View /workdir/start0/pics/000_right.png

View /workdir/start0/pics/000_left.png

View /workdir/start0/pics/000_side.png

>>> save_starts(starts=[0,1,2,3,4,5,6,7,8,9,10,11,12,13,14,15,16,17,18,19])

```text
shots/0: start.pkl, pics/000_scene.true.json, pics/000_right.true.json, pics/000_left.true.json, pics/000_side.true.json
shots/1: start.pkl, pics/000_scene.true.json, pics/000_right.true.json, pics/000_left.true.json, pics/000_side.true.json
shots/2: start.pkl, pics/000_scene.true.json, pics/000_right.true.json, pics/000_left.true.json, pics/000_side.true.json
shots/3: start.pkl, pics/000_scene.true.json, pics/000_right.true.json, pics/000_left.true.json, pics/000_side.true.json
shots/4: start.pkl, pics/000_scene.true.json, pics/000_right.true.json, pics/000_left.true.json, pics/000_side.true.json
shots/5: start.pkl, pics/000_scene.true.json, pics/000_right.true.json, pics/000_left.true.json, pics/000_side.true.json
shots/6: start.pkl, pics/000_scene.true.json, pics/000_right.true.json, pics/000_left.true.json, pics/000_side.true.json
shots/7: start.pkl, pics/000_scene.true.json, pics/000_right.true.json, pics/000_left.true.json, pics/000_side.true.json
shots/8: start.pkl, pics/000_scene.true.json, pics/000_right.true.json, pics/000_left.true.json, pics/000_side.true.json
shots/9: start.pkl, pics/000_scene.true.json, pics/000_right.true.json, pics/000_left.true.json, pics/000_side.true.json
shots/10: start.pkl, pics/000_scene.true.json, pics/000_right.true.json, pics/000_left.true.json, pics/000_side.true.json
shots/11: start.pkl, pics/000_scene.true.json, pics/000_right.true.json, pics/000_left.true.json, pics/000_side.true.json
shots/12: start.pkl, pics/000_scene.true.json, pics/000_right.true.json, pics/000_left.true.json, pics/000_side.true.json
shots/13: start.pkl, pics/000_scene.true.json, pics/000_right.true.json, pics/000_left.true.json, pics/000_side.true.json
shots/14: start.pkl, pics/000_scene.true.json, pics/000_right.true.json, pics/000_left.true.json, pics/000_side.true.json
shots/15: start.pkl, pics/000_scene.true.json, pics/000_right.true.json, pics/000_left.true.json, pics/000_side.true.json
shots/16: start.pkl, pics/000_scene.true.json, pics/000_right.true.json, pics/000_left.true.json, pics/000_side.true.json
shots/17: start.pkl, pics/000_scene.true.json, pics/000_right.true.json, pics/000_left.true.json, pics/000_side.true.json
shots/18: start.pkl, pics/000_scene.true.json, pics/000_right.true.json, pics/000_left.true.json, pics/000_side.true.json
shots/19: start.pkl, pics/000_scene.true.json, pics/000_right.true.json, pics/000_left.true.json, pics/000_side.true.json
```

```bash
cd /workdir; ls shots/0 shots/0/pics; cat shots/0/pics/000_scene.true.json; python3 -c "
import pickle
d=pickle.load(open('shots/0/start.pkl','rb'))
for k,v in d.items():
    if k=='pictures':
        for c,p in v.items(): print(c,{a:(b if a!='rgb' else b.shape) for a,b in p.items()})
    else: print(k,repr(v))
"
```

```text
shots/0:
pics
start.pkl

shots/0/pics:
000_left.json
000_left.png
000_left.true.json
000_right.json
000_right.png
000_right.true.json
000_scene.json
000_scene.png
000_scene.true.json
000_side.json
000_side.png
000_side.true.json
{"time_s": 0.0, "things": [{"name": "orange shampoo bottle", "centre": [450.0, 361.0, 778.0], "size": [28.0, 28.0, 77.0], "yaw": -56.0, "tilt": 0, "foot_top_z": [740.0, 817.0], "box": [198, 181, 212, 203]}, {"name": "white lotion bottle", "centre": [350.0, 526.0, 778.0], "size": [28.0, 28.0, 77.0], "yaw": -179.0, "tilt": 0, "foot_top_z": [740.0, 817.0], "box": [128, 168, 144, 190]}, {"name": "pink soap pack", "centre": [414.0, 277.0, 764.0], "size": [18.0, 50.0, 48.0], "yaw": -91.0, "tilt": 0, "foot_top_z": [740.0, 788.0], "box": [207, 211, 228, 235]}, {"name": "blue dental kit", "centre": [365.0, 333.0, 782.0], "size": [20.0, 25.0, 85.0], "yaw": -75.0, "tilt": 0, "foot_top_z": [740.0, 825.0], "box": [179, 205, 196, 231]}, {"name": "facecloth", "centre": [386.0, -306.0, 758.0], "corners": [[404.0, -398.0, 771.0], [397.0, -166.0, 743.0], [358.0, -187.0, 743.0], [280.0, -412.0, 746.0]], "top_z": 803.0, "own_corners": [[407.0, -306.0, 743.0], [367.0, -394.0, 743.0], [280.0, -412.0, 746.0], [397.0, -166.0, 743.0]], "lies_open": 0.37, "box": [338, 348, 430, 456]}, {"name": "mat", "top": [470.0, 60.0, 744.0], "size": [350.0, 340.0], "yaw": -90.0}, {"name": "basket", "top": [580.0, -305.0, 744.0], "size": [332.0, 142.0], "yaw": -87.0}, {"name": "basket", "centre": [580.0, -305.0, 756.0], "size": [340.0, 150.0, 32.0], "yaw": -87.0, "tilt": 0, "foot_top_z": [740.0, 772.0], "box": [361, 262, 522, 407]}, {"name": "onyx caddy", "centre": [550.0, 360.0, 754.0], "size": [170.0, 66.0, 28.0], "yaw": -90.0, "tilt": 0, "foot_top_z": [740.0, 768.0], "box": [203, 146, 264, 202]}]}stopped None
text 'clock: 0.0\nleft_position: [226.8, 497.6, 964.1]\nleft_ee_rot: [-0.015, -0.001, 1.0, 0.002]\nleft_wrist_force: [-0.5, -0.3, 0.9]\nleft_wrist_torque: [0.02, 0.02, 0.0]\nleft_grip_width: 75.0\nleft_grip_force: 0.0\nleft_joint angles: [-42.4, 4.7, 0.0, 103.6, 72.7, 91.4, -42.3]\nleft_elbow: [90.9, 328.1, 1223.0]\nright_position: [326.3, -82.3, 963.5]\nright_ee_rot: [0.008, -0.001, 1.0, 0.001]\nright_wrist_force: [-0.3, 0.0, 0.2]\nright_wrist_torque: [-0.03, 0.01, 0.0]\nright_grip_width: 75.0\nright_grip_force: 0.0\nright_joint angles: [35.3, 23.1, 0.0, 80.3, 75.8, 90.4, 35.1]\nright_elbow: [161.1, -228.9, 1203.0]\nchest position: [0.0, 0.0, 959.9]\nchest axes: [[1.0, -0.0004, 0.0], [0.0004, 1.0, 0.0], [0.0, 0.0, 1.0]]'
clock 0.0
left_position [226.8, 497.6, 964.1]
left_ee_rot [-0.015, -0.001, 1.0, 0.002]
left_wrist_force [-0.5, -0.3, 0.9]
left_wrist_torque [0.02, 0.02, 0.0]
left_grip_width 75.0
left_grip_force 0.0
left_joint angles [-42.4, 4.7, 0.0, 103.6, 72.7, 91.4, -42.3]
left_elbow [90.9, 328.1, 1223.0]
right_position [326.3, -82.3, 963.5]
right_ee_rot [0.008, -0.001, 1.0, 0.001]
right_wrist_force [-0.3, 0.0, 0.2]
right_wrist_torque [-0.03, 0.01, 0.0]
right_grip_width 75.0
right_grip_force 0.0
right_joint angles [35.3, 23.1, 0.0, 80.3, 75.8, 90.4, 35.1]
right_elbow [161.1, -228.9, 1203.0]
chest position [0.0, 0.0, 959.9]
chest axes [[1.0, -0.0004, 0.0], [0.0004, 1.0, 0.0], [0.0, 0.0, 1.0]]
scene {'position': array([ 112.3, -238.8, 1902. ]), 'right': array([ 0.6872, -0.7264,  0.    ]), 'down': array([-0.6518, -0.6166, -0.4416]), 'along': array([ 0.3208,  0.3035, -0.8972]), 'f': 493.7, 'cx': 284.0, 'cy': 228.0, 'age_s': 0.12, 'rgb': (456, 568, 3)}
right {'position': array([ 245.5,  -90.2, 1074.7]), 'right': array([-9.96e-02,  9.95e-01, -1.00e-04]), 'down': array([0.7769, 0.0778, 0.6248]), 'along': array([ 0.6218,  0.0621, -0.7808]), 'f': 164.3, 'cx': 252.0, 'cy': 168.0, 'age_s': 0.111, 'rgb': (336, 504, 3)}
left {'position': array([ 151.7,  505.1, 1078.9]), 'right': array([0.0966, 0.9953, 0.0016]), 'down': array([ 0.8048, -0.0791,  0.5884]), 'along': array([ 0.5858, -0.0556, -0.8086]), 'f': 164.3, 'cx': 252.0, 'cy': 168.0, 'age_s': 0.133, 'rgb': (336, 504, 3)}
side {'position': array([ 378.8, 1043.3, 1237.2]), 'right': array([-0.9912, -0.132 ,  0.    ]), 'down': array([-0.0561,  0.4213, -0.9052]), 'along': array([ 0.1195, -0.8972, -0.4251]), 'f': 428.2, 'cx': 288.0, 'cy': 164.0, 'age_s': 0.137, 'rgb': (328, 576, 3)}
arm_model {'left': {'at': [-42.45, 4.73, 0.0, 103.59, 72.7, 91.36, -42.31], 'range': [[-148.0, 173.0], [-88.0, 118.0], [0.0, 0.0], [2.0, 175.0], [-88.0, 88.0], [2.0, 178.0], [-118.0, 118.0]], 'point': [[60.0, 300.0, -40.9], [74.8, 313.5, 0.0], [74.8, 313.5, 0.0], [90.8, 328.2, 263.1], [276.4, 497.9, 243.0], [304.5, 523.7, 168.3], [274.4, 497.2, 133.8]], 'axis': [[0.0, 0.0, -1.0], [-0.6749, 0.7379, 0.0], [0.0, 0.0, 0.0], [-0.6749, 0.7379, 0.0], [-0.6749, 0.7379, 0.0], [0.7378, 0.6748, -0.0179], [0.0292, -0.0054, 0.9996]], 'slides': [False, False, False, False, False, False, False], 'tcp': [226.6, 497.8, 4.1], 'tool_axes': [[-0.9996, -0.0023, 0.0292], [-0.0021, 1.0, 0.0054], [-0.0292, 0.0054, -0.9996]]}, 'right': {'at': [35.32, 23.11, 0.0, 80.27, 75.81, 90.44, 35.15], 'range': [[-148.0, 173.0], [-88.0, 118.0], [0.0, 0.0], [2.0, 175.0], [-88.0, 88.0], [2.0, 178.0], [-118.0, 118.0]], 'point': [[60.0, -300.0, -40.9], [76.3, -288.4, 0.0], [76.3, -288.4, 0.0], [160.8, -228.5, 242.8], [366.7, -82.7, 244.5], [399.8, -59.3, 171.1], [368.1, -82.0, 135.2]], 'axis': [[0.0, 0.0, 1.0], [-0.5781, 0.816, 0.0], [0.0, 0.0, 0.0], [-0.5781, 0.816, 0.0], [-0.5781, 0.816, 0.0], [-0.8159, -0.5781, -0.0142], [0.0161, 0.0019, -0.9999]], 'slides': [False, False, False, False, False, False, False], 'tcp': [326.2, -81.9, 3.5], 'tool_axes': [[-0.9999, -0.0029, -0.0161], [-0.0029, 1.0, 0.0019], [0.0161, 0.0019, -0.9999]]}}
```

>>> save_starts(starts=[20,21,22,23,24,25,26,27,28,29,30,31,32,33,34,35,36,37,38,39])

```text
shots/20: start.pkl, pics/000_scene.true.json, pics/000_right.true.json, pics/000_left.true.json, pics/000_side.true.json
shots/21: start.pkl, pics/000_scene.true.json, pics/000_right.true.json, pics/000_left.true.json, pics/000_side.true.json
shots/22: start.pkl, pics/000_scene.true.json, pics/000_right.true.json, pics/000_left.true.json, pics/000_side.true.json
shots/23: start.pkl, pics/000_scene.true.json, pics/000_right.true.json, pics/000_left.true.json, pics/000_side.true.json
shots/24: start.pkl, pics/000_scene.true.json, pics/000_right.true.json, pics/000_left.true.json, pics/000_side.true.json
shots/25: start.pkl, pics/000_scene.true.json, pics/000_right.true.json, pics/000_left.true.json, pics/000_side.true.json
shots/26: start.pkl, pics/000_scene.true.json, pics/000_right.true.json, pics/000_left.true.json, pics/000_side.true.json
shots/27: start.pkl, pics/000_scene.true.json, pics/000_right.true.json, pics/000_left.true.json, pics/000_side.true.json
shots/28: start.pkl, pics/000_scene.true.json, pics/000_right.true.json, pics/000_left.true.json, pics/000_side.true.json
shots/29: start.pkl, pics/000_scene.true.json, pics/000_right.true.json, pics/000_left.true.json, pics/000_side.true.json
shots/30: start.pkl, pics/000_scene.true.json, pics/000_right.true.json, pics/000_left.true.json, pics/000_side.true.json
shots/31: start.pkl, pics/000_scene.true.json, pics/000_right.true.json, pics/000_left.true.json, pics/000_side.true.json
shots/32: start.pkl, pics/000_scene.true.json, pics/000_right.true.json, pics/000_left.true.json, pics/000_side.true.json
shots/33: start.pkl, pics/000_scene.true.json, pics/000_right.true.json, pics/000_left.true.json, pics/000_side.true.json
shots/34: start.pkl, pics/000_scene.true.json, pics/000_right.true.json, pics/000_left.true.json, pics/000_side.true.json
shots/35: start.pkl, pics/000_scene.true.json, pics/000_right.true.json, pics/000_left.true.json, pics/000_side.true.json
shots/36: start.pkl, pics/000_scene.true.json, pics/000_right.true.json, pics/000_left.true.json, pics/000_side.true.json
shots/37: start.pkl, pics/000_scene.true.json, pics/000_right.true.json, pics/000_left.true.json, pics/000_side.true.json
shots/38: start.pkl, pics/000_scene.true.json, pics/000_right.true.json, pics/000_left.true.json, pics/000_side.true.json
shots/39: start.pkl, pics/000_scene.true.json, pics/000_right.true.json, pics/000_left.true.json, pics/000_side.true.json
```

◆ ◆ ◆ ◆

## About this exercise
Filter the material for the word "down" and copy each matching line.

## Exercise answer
scene {'position': array([ 112.3, -238.8, 1902. ]), 'right': array([ 0.6872, -0.7264,  0.    ]), 'down': array([-0.6518, -0.6166, -0.4416]), 'along': array([ 0.3208,  0.3035, -0.8972]), 'f': 493.7, 'cx': 284.0, 'cy': 228.0, 'age_s': 0.12, 'rgb': (456, 568, 3)}
right {'position': array([ 245.5,  -90.2, 1074.7]), 'right': array([-9.96e-02,  9.95e-01, -1.00e-04]), 'down': array([0.7769, 0.0778, 0.6248]), 'along': array([ 0.6218,  0.0621, -0.7808]), 'f': 164.3, 'cx': 252.0, 'cy': 168.0, 'age_s': 0.111, 'rgb': (336, 504, 3)}
left {'position': array([ 151.7,  505.1, 1078.9]), 'right': array([0.0966, 0.9953, 0.0016]), 'down': array([ 0.8048, -0.0791,  0.5884]), 'along': array([ 0.5858, -0.0556, -0.8086]), 'f': 164.3, 'cx': 252.0, 'cy': 168.0, 'age_s': 0.133, 'rgb': (336, 504, 3)}
side {'position': array([ 378.8, 1043.3, 1237.2]), 'right': array([-0.9912, -0.132 ,  0.    ]), 'down': array([-0.0561,  0.4213, -0.9052]), 'along': array([ 0.1195, -0.8972, -0.4251]), 'f': 428.2, 'cx': 288.0, 'cy': 164.0, 'age_s': 0.137, 'rgb': (328, 576, 3)}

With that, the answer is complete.